Carter was named honorary chair of the President’s Commission on Mental Health in 1977. Carter was able to continue her work as Georgia’s first lady in ending the state’s mental health problem.

In 1980, she spearheaded efforts to pass the Mental Health Systems Act, which gives subsidies to community mental health institutions.

During her husband’s tenure as Georgia governor and president, Carter also advocated for immunization of youngsters against preventable diseases.

She collaborated with Betty Bumpers, Arkansas’s first lady from 1971 to 1975, to promote vaccines as a standard health practice. In 1981, 95% of youngsters starting school had received measles and other illnesses vaccinations.

After leaving the White House, the Carters returned to Plains and continued to make an impact.

In 1982, they established the Carter Center, a non-profit organization whose initiatives aim to improve the quality of life, alleviate suffering, and advance human rights.

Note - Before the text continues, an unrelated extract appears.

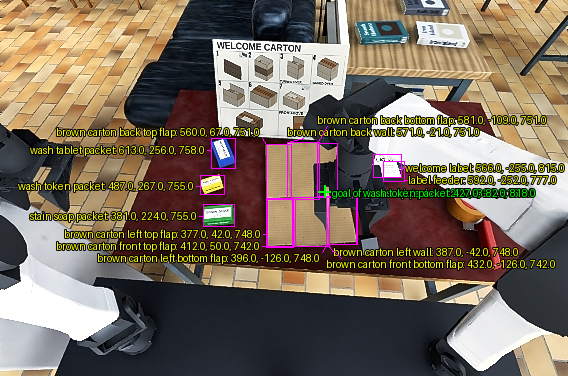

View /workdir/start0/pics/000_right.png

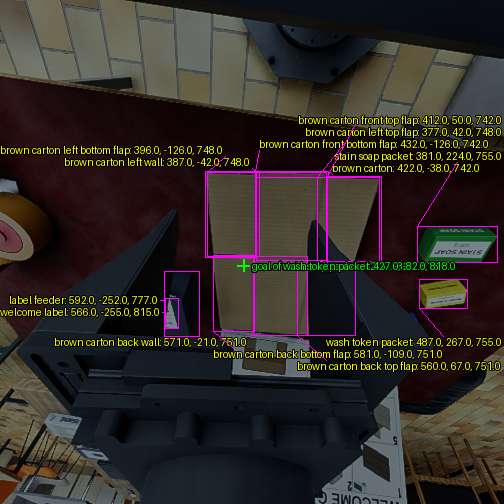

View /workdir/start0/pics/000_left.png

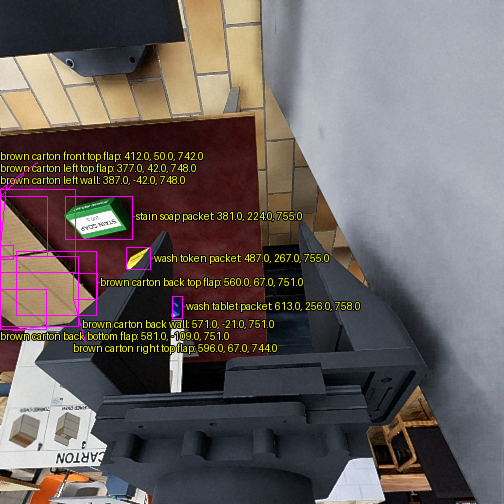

The former president and first wife have traversed the world with the Carter Center to combat Guinea worm disease, enhance agricultural productivity in Africa, and campaign for human rights.

Carter established the Carter Center’s Mental Health initiative to combat stigma and discrimination against persons suffering from mental diseases.

She also launched the Rosalynn Carter Fellowships for Mental Health Journalism to encourage in-depth reporting on mental health.